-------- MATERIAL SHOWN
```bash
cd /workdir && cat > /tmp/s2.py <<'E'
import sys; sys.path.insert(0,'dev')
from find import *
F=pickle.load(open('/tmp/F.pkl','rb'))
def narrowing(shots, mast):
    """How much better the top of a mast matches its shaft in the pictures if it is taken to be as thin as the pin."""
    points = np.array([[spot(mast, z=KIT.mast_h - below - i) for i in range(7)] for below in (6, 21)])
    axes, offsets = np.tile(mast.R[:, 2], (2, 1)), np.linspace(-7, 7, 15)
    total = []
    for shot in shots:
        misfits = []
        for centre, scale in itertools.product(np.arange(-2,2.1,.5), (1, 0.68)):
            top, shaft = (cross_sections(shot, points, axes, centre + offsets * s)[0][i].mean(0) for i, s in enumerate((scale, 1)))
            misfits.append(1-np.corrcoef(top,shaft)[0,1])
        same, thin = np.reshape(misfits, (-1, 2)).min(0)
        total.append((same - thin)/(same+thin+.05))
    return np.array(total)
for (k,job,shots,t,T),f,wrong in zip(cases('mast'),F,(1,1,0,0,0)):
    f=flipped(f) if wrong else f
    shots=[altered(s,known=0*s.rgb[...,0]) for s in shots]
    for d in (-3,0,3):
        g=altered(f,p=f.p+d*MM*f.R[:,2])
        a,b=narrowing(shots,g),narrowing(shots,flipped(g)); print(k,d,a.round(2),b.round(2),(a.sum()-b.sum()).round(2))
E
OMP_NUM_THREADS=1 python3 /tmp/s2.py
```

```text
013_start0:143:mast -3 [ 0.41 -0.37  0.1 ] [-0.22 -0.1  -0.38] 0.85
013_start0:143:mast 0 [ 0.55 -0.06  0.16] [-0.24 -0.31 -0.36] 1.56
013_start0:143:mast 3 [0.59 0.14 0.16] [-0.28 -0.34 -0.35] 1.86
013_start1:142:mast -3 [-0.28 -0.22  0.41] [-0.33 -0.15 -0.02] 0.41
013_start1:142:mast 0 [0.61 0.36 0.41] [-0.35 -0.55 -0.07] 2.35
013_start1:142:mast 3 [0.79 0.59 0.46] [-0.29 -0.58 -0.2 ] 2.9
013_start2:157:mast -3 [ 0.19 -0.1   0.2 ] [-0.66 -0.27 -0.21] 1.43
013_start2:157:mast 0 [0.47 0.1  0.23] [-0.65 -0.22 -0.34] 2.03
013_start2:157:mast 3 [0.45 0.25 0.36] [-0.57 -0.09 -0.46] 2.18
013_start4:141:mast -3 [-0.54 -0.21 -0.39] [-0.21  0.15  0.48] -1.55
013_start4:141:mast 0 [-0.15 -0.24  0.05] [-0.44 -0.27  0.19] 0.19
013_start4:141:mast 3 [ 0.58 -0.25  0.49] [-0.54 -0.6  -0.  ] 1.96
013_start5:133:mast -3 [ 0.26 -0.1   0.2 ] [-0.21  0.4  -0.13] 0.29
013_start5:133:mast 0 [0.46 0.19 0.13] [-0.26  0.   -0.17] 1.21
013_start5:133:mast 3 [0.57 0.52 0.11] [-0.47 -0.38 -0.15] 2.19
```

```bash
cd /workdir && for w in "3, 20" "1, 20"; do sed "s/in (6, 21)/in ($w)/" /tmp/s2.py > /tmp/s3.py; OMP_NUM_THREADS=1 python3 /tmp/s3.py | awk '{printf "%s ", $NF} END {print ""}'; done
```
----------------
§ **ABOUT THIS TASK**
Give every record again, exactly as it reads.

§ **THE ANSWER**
```bash
cd /workdir && cat > /tmp/s2.py <<'E'
import sys; sys.path.insert(0,'dev')
from find import *
F=pickle.load(open('/tmp/F.pkl','rb'))
def narrowing(shots, mast):
    """How much better the top of a mast matches its shaft in the pictures if it is taken to be as thin as the pin."""
    points = np.array([[spot(mast, z=KIT.mast_h - below - i) for i in range(7)] for below in (6, 21)])
    axes, offsets = np.tile(mast.R[:, 2], (2, 1)), np.linspace(-7, 7, 15)
    total = []
    for shot in shots:
        misfits = []
        for centre, scale in itertools.product(np.arange(-2,2.1,.5), (1, 0.68)):
            top, shaft = (cross_sections(shot, points, axes, centre + offsets * s)[0][i].mean(0) for i, s in enumerate((scale, 1)))
            misfits.append(1-np.corrcoef(top,shaft)[0,1])
        same, thin = np.reshape(misfits, (-1, 2)).min(0)
        total.append((same - thin)/(same+thin+.05))
    return np.array(total)
for (k,job,shots,t,T),f,wrong in zip(cases('mast'),F,(1,1,0,0,0)):
    f=flipped(f) if wrong else f
    shots=[altered(s,known=0*s.rgb[...,0]) for s in shots]
    for d in (-3,0,3):
        g=altered(f,p=f.p+d*MM*f.R[:,2])
        a,b=narrowing(shots,g),narrowing(shots,flipped(g)); print(k,d,a.round(2),b.round(2),(a.sum()-b.sum()).round(2))
E
OMP_NUM_THREADS=1 python3 /tmp/s2.py
```

```text
013_start0:143:mast -3 [ 0.41 -0.37  0.1 ] [-0.22 -0.1  -0.38] 0.85
013_start0:143:mast 0 [ 0.55 -0.06  0.16] [-0.24 -0.31 -0.36] 1.56
013_start0:143:mast 3 [0.59 0.14 0.16] [-0.28 -0.34 -0.35] 1.86
013_start1:142:mast -3 [-0.28 -0.22  0.41] [-0.33 -0.15 -0.02] 0.41
013_start1:142:mast 0 [0.61 0.36 0.41] [-0.35 -0.55 -0.07] 2.35
013_start1:142:mast 3 [0.79 0.59 0.46] [-0.29 -0.58 -0.2 ] 2.9
013_start2:157:mast -3 [ 0.19 -0.1   0.2 ] [-0.66 -0.27 -0.21] 1.43
013_start2:157:mast 0 [0.47 0.1  0.23] [-0.65 -0.22 -0.34] 2.03
013_start2:157:mast 3 [0.45 0.25 0.36] [-0.57 -0.09 -0.46] 2.18
013_start4:141:mast -3 [-0.54 -0.21 -0.39] [-0.21  0.15  0.48] -1.55
013_start4:141:mast 0 [-0.15 -0.24  0.05] [-0.44 -0.27  0.19] 0.19
013_start4:141:mast 3 [ 0.58 -0.25  0.49] [-0.54 -0.6  -0.  ] 1.96
013_start5:133:mast -3 [ 0.26 -0.1   0.2 ] [-0.21  0.4  -0.13] 0.29
013_start5:133:mast 0 [0.46 0.19 0.13] [-0.26  0.   -0.17] 1.21
013_start5:133:mast 3 [0.57 0.52 0.11] [-0.47 -0.38 -0.15] 2.19
```

```bash
cd /workdir && for w in "3, 20" "1, 20"; do sed "s/in (6, 21)/in ($w)/" /tmp/s2.py > /tmp/s3.py; OMP_NUM_THREADS=1 python3 /tmp/s3.py | awk '{printf "%s ", $NF} END {print ""}'; done
```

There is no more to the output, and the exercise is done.